Die Internationale Agentur für Krebsforschung (IARC) stuft Radon als nachgewiesen krebserregend für den Menschen ein. Das Bundesamt für Strahlenschutz (BfS) und die deutsche Strahlenschutz-Kommission (SSK) schließen sich dieser Bewertung an.

Rauchen und Radon

Die gesundheitlichen Risiken durch Radon werden deutlich verstärkt, wenn Personen rauchen oder früher geraucht haben. Studien zeigen, dass die kombinierte Wirkung von Radon und Tabakrauch die Wahrscheinlichkeit an Lungenkrebs zu erkranken, erheblich erhöht. Rauchen schädigt die Lunge, was das Risko einer Tumorerkrankung durch die von Radon freigesetzte Alphastrahlung erhöht.

Radon in sogenannten Heilstollen

Die Radonkonzentration in Heilstollen liegt häufig im Bereich von 20.000 bis 100.000 Becquerel pro Kubikmeter (Bq/m³), was deutlich höher ist als in Wohnräumen, wo die Konzentrationen in Deutschland meist bei etwa 50 bis 100 Bq/m³ liegen. Die hohen Konzentrationen resultieren aus der geologischen Lage der Stollen in radonreichen Regionen. In den geschlossenen, unterirdischen Räumen sammelt sich Radon an und verbleibt aufgrund der hohen Luftfeuchtigkeit und Wärme länger in der Atemluft. Bekannte Heilstollen sind der Gasteiner Heilstollen in Österreich oder der Bergmannstrost Klinik - Stollen in Bad Kreuznach. Während einer typischen Heilstollen-Sitzung kann ein Patient Radondosen von 1 bis 2 Millisievert (mSv) aufnehmen, was etwa der jährlichen natürlichen Strahlenbelastung entspricht.

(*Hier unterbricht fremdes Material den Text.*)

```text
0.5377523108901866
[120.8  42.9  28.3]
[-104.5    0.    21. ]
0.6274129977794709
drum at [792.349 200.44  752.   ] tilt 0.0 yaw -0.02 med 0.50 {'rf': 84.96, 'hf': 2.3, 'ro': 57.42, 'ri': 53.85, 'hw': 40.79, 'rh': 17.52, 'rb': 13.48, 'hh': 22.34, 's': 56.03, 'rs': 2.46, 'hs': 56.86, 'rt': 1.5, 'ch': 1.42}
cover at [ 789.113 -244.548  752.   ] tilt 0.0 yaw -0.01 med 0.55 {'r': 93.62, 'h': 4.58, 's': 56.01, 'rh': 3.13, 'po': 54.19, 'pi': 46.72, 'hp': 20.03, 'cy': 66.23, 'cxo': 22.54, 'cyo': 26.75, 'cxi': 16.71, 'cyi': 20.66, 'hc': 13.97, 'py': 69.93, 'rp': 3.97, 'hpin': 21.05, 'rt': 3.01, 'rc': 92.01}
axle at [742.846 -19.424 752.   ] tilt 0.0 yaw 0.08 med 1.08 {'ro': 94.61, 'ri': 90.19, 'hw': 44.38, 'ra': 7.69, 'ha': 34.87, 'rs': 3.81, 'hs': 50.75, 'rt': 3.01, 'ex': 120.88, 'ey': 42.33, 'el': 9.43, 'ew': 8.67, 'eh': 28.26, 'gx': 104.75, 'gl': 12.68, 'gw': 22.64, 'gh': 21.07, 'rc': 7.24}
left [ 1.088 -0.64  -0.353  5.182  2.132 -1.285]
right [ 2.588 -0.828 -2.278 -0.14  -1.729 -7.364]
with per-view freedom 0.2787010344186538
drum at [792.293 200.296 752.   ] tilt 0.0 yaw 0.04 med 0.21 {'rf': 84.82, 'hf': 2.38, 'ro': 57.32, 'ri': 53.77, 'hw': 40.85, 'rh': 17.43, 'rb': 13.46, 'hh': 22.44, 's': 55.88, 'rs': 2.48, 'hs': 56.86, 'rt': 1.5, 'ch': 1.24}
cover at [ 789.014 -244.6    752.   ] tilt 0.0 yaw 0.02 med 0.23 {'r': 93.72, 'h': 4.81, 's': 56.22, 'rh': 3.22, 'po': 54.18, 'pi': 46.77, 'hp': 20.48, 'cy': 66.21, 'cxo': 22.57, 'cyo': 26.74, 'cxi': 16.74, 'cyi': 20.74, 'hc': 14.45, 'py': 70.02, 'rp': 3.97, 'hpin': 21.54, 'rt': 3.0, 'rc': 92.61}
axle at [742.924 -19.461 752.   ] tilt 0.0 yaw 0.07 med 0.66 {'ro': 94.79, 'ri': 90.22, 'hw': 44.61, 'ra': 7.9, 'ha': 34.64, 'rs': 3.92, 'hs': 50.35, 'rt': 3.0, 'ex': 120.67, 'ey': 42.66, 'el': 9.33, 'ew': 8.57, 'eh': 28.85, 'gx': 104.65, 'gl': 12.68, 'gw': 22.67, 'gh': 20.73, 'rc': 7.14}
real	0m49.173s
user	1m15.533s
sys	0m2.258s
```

Studien berichten von einer Reduktion von Schmerzen und einer Verbesserung der Lebensqualität, insbesondere bei Erkrankungen wie Rheumatoider Arthritis, Morbus Bechterew oder Arthrose. Die hohe Exposition ruft jedoch mehrheitlich Bedenken hervor, da das Risiko einer Lungenkrebserkrankung langfristig die therapeutischen Effekte dominieren. Es gibt derzeit keine Studien, die dieses Expositionsszenario ausreichend untersucht haben.

Referenzwert für Radon

Das BfS hat mit 300 Bq/m³ einen Referenzwert, aber keinen Grenzwert für Radon festgelegt. Da Radon ein natürlich vorkommendes radioaktives Gas ist, lassen sich seine Quellen nicht beseitigen, und jeder Mensch ist ihm zwangsläufig ausgesetzt. Selbst bei geringen Konzentrationen besteht bereits bei langfristiger Exposition ein nachweisbares Risiko.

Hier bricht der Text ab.